Carole Hooven’s conclusion:
What explains differences in male and female behaviour? The answer involves a complex mix of environmental and biological factors, including gender socialisation, genes and hormones. On this, Cordelia and I largely agree, and I’ve been grateful for the opportunity to discuss it all with her.
Cordelia opened this dialogue with a case study about men on an oil rig, illustrating the kind of evidence that’s made her ‘sceptical that [testosterone] is the root cause of the many gendered differences in behaviour that we see in humans.’ Such evidence, she claims, reveals that testosterone is ‘just … one of many factors that feeds into an animal’s decision-making,’ rather than being ‘the essence … of masculinity’. She says that I ‘take quite a different line’.

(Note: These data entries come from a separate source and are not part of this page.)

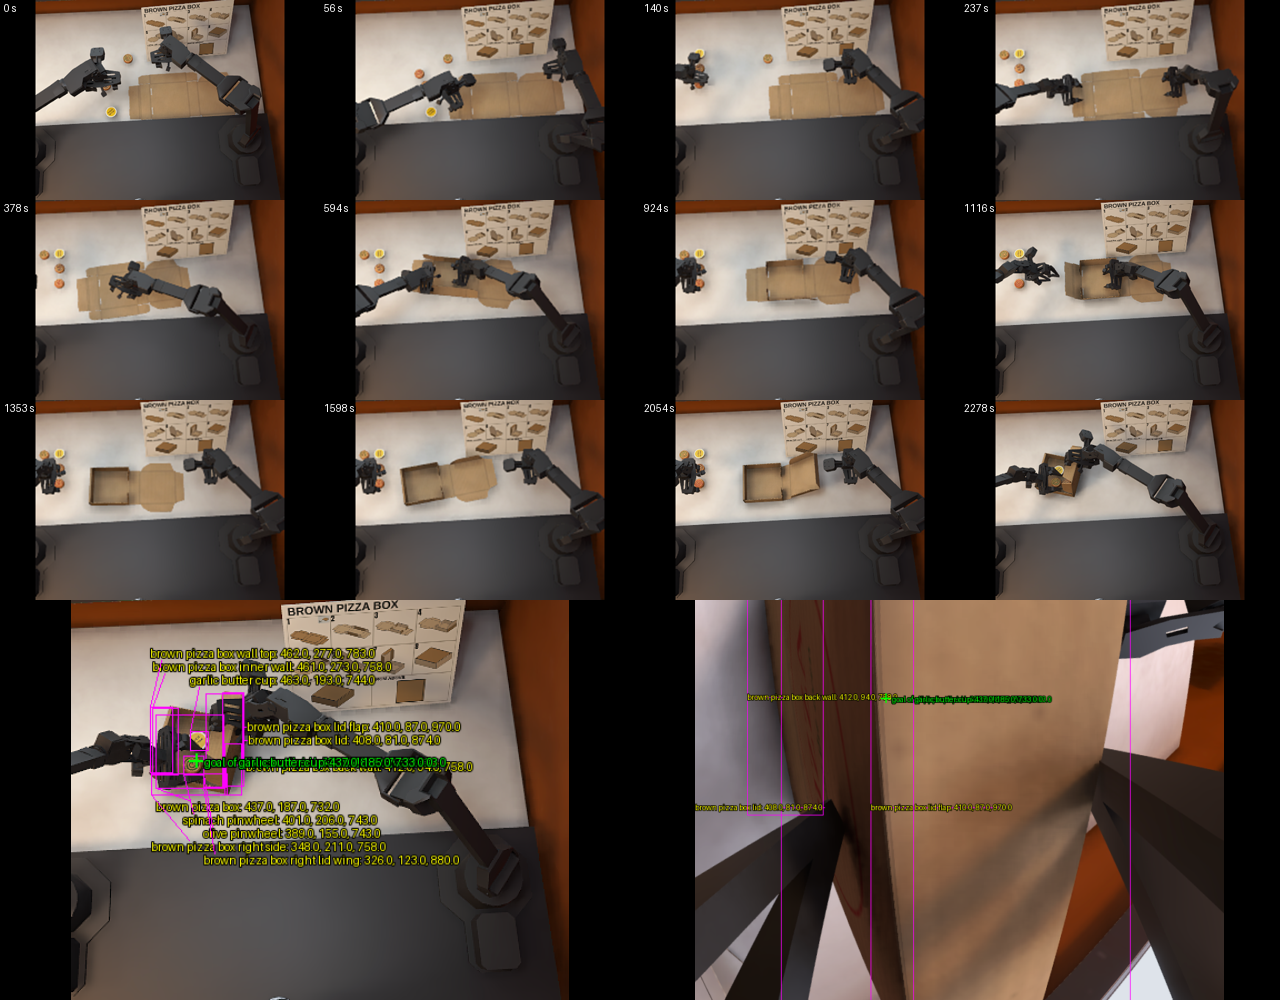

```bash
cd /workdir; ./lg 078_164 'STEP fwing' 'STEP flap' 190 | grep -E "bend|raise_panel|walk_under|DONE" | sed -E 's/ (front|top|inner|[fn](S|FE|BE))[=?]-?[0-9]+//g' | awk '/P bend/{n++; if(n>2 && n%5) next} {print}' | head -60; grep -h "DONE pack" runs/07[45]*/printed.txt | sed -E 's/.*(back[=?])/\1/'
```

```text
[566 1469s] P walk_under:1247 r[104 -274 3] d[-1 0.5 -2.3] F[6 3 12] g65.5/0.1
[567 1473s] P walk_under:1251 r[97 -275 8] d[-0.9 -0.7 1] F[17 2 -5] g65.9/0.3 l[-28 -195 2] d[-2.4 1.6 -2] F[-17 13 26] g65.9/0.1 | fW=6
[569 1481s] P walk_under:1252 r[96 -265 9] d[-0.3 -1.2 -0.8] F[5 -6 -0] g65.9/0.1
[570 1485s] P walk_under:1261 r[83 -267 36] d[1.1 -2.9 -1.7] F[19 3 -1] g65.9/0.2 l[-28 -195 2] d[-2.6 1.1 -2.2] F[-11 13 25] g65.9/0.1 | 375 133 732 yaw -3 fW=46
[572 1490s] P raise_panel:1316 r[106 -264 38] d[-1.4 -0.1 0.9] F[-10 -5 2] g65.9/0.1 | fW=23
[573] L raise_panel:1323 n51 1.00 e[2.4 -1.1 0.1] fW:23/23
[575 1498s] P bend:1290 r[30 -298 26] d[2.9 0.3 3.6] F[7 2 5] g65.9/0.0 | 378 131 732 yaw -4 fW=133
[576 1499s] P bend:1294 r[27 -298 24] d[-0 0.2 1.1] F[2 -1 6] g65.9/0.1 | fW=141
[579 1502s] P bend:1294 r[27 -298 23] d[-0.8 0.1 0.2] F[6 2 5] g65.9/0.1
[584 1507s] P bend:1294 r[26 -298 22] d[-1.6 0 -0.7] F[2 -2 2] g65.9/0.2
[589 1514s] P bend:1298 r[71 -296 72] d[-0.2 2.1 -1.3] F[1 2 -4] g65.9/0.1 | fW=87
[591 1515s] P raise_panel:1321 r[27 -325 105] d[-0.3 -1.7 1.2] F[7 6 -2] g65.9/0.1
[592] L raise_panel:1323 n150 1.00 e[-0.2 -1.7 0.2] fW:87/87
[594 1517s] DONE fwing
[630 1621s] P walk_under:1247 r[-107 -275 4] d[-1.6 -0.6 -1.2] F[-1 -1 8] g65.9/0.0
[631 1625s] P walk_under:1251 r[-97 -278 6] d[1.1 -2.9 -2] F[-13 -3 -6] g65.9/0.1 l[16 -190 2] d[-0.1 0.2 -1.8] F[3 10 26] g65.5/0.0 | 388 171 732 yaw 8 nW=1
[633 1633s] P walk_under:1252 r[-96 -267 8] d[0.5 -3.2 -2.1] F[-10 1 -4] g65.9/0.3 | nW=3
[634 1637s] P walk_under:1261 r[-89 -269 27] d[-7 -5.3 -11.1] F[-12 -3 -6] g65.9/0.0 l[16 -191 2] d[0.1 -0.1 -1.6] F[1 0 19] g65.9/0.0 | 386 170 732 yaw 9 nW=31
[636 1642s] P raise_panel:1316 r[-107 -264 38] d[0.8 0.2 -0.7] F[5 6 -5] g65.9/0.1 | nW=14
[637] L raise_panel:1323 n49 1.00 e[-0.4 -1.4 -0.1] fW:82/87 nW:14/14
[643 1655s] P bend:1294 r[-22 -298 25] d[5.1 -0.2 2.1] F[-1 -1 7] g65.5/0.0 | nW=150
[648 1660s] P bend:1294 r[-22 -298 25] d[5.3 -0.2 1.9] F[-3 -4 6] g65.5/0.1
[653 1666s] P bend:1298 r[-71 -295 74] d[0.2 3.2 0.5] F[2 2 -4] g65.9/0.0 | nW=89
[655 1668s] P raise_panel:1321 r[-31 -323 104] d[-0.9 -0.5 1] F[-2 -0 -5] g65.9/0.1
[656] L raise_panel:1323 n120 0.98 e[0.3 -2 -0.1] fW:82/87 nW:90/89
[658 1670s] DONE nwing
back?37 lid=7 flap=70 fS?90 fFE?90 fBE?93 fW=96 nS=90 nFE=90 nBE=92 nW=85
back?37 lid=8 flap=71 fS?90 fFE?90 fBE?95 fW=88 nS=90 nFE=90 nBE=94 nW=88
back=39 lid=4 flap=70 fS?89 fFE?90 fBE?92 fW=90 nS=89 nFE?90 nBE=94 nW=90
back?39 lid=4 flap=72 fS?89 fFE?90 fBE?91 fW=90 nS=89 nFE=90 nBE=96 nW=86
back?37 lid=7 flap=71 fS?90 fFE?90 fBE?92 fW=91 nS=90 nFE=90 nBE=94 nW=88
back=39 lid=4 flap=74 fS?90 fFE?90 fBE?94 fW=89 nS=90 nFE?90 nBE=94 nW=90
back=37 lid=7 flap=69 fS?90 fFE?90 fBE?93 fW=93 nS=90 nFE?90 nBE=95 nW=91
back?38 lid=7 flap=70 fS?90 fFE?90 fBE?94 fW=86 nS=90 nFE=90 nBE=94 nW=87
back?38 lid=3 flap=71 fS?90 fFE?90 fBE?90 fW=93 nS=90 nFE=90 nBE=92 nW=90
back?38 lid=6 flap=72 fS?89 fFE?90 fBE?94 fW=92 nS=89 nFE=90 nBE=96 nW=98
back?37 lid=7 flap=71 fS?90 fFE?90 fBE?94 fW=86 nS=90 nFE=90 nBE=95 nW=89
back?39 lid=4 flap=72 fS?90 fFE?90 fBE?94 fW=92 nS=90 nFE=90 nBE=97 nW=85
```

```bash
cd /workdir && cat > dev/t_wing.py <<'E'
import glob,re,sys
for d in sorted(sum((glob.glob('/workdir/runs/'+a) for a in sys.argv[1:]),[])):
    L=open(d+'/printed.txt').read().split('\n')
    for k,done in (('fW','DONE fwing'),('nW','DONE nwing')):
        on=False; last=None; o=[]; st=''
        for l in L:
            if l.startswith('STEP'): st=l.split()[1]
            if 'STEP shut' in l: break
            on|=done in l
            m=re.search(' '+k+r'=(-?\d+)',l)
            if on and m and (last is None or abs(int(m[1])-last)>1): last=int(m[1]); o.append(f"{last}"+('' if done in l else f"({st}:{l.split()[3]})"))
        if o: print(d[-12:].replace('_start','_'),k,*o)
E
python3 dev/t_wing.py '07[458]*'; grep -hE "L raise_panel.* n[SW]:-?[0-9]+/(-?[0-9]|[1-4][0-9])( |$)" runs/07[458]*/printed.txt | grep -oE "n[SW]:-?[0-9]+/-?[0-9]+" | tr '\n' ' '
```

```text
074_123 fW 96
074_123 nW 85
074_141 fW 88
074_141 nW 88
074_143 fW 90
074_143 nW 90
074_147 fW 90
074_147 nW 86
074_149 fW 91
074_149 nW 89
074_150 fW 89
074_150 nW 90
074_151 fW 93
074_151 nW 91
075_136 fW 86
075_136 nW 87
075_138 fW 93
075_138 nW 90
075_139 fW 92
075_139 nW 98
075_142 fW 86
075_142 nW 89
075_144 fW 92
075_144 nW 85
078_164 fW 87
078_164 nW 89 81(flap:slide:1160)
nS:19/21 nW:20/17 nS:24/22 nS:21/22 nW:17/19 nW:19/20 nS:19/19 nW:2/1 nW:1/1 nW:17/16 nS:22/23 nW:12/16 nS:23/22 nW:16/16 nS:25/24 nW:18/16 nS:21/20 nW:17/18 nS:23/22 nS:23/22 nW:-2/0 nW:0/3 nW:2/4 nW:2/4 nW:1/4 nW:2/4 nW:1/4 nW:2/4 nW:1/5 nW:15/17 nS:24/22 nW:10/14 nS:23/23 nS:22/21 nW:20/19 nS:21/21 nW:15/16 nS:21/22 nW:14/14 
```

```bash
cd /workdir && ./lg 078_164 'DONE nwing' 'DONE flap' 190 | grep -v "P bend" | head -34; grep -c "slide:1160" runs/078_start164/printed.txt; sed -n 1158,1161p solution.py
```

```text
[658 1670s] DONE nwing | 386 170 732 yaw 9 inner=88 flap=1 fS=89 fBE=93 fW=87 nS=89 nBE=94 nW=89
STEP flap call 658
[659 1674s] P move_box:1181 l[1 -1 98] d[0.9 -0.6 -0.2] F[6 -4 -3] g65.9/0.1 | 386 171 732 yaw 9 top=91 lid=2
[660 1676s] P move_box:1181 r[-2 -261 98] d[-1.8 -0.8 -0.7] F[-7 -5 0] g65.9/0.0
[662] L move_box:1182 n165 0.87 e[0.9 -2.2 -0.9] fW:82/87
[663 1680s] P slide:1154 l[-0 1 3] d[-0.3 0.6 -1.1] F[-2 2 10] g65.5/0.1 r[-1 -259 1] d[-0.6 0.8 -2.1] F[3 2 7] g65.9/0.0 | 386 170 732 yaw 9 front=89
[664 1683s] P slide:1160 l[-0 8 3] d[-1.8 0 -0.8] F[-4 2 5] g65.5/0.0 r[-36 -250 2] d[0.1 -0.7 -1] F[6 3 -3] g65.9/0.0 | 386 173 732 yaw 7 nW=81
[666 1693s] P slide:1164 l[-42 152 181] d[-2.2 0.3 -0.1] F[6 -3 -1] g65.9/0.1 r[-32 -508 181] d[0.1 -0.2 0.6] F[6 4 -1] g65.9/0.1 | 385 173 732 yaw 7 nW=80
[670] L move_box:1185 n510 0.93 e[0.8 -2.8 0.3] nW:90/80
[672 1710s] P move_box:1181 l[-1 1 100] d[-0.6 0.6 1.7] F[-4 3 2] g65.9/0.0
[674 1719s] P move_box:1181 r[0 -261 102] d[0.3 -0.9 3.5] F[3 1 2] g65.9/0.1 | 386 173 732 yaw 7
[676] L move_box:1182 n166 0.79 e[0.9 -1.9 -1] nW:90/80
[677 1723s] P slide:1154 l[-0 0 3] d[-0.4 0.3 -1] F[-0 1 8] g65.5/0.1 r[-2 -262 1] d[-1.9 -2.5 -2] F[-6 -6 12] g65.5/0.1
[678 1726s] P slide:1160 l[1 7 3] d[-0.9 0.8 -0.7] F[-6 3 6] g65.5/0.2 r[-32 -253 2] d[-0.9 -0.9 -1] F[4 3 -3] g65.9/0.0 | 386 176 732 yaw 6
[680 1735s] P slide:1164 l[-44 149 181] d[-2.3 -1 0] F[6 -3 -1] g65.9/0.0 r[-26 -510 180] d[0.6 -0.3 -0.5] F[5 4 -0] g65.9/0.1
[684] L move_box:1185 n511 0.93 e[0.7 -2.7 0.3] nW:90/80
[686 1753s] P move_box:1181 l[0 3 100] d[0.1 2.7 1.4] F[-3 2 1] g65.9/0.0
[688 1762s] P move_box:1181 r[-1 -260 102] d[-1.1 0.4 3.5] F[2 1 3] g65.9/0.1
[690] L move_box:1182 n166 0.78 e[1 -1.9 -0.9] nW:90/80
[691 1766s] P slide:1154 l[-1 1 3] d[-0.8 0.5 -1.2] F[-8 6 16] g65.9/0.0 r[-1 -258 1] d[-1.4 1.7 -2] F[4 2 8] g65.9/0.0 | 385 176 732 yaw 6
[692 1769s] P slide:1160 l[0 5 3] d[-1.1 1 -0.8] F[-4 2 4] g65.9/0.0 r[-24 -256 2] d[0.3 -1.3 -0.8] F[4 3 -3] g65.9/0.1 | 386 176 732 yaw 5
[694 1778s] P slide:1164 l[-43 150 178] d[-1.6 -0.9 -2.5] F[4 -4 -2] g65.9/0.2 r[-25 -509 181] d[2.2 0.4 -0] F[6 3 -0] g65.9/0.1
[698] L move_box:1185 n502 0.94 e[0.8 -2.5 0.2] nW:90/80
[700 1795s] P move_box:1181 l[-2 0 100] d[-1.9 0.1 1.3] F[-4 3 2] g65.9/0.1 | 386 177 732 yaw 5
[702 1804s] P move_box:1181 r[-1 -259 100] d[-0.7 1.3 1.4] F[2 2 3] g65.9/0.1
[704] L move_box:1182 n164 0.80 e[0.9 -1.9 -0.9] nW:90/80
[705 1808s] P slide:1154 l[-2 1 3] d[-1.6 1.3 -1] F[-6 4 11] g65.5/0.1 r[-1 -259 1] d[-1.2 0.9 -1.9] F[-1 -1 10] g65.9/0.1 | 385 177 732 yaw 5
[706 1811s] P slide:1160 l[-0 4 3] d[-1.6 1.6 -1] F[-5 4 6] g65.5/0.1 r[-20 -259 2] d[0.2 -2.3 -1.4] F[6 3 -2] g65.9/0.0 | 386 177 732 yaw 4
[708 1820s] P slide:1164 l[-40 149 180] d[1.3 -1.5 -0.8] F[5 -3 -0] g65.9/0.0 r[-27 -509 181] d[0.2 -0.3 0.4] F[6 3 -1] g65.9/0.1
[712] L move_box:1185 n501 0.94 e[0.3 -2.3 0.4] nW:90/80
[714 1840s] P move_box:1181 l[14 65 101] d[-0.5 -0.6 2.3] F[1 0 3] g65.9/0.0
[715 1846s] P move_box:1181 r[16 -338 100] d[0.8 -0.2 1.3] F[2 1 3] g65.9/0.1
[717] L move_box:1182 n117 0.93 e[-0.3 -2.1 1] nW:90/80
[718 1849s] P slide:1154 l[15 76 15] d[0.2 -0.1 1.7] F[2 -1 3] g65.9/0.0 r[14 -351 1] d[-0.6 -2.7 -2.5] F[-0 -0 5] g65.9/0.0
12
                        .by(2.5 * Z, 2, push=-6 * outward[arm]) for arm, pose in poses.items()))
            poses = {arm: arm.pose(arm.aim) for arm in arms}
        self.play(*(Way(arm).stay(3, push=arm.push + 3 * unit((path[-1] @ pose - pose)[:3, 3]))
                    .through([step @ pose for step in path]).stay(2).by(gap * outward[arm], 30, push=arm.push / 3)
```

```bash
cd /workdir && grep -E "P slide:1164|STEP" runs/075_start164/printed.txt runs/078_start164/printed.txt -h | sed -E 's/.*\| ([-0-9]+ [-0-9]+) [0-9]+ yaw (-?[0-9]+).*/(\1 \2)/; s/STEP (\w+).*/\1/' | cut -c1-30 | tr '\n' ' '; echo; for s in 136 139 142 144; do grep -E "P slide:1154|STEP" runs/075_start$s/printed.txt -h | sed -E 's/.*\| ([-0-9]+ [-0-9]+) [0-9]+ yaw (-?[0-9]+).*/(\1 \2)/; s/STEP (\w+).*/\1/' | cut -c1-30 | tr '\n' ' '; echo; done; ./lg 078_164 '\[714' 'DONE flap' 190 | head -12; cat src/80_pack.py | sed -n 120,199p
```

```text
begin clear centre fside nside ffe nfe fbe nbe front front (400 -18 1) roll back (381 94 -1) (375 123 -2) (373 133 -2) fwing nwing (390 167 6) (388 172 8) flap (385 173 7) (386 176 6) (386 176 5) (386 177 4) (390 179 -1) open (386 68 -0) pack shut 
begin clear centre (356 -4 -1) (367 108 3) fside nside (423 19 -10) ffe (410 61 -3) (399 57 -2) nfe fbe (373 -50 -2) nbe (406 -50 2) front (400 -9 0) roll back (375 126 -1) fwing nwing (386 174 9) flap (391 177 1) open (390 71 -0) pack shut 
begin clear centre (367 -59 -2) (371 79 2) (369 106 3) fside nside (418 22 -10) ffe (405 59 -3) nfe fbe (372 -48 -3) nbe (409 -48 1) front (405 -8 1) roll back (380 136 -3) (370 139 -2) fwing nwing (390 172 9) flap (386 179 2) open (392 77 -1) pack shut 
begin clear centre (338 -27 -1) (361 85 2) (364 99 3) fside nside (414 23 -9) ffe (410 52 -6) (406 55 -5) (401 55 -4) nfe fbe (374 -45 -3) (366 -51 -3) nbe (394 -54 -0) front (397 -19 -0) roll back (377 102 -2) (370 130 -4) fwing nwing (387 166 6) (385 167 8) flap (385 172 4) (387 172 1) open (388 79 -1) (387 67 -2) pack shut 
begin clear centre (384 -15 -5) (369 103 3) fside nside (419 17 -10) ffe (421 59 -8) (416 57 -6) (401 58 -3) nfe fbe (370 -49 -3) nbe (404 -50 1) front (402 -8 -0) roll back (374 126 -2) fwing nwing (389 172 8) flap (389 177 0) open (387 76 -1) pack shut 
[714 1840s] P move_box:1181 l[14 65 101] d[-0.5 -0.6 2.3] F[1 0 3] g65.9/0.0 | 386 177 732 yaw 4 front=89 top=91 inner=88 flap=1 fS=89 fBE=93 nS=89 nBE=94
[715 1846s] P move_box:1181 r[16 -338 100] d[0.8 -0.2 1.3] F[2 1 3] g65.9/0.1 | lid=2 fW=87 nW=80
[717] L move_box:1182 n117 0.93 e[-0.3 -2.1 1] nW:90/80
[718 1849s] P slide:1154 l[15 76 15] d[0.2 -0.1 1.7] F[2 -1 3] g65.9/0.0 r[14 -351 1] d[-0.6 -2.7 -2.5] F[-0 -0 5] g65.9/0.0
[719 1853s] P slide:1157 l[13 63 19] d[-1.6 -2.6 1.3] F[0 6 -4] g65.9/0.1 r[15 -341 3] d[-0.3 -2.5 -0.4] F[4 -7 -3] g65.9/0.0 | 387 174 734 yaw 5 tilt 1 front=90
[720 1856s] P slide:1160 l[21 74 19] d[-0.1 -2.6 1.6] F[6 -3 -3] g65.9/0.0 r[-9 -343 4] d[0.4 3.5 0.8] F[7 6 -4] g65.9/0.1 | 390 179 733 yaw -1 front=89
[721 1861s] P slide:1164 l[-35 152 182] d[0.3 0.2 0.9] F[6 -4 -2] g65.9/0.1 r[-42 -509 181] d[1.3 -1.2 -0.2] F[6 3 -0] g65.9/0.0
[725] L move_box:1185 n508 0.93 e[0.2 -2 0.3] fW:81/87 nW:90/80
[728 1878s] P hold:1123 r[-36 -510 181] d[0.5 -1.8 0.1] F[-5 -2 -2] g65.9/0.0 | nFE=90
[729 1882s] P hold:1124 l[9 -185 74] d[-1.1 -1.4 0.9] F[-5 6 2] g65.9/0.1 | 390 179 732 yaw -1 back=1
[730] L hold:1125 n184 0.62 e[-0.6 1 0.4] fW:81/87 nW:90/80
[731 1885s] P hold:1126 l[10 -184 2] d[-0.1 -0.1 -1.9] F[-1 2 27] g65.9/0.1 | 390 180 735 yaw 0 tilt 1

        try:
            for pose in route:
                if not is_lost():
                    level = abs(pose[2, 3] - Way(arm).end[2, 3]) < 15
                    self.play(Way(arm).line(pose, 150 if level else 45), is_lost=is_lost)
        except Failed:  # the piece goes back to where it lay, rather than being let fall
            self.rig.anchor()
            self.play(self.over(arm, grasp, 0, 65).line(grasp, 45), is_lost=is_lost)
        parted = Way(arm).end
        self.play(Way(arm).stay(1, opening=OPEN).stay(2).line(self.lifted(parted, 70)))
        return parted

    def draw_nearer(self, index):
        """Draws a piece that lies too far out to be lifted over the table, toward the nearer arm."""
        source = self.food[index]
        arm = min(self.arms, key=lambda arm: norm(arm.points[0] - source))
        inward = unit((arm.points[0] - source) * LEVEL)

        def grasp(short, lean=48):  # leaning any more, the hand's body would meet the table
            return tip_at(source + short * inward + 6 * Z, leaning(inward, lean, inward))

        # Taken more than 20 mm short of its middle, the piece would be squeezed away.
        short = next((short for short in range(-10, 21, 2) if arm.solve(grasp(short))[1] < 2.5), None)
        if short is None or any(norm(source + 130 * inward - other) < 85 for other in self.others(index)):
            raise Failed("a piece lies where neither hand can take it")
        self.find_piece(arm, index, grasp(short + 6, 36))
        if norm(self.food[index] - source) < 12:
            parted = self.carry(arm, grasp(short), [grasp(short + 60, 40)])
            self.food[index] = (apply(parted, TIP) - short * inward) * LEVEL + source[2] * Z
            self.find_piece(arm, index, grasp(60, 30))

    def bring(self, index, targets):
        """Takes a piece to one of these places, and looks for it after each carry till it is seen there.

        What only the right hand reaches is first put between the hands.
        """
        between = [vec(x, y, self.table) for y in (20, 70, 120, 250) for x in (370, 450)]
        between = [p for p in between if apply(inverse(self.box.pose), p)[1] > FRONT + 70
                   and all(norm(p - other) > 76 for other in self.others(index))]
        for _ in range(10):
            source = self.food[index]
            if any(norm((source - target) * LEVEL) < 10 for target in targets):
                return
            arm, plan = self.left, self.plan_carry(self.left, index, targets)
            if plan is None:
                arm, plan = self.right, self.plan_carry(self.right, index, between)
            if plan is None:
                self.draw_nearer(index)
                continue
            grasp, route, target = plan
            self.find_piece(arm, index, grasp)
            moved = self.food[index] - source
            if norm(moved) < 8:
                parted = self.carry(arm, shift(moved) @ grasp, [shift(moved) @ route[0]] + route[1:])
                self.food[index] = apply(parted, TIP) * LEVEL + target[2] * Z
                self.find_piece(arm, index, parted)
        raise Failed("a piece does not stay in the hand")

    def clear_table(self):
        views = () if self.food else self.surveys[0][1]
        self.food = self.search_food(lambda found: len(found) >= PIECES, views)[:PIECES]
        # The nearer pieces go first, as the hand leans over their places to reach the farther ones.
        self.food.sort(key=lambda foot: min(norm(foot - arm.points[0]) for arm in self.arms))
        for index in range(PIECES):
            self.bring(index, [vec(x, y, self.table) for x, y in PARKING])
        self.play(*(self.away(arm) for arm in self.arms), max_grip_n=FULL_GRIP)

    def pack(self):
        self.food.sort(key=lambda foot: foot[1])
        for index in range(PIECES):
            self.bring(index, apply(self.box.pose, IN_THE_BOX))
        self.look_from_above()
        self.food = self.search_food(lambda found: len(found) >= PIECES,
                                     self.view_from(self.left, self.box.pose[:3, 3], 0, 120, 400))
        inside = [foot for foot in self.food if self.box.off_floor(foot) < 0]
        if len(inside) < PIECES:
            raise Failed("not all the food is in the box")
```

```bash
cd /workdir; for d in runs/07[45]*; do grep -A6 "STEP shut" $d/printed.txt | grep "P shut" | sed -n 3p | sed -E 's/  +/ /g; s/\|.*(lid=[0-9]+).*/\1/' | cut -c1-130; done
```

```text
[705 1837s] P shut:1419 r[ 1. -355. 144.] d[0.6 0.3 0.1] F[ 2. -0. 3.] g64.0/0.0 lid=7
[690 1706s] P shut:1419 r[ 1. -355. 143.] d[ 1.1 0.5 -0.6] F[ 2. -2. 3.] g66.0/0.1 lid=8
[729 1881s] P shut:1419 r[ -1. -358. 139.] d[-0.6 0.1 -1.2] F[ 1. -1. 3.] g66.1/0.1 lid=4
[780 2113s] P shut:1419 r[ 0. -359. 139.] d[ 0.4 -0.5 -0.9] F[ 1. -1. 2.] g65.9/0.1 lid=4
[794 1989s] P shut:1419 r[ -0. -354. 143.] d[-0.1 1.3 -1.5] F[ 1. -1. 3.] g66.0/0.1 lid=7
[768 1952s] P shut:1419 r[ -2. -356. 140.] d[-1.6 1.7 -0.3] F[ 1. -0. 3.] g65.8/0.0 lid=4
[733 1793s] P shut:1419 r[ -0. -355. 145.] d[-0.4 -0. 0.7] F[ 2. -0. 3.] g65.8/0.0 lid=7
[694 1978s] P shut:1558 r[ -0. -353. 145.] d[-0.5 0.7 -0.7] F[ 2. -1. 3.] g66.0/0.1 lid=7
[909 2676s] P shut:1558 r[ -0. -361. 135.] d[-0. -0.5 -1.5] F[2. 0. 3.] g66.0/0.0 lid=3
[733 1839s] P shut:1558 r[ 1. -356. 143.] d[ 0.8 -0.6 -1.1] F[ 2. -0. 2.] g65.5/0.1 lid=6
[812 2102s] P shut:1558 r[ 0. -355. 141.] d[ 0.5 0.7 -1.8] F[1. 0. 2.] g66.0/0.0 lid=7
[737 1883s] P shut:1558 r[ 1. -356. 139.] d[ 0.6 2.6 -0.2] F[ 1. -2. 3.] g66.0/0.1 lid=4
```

Boys tend to play more roughly than girls, even though young children’s testosterone levels don’t differ much
But I don’t take a different line. Of course testosterone isn’t the male essence. And of course the hormone isn’t the only factor guiding behavioural decisions in humans or any other animals. Countless interacting factors – like health, marital status, local laws – affect our decisions, like whether to throw a punch in response to an insult. Yet across the diverse influences – physical, social and psychological – men are more likely to behave violently. Culture certainly plays a role here; but there is no denying that humans are far from the only animals in which males are more aggressive than females, and that testosterone is, at a minimum, strongly associated with those patterns. All of this, especially couched within the framework of sexual selection, implicates testosterone as a key player in human sex differences. Cordelia has offered no strong hypothesis that explains the fact that, across time and place, men are more likely than women to decide to throw that punch.
What role does testosterone play, then? It acts on the male body and brain during critical developmental periods – in utero, around birth, and during puberty – with effects on behaviour that often show up down the road. Boys tend to play more roughly than girls, even though young children’s testosterone levels don’t differ very much. Scientists believe that higher testosterone in fetal males drives this preference, as it does in other mammals. Violent crime, which is overwhelmingly committed by men, doesn’t peak when testosterone peaks in the late teens; instead, it peaks in men’s 20s, the phase of life when size, strength and competition for mates are at their highest. The existence of the paternal California mouse, as well as emotionally sensitive, high-testosterone human roughnecks, is entirely compatible with the hormone driving sex differences in aggression. An evolutionary perspective can help to make sense of these patterns.
If, as I believe, testosterone drives some important sex differences, this shouldn’t deter us from pursuing a safer, more just society. The solution lies in harnessing the power of culture, rather than altering our genes and hormones. An openness to the strongest evidence, and to learning all we can about how genes and environment interact to produce behaviour, can only help.
Killing off T-Rex entirely serves only to shoot ourselves in the foot. Behavioural endocrinology and evolutionary theory provide powerful, time-tested frameworks for understanding sex differences in humans and other animals. Keep a sane T-Rex alive!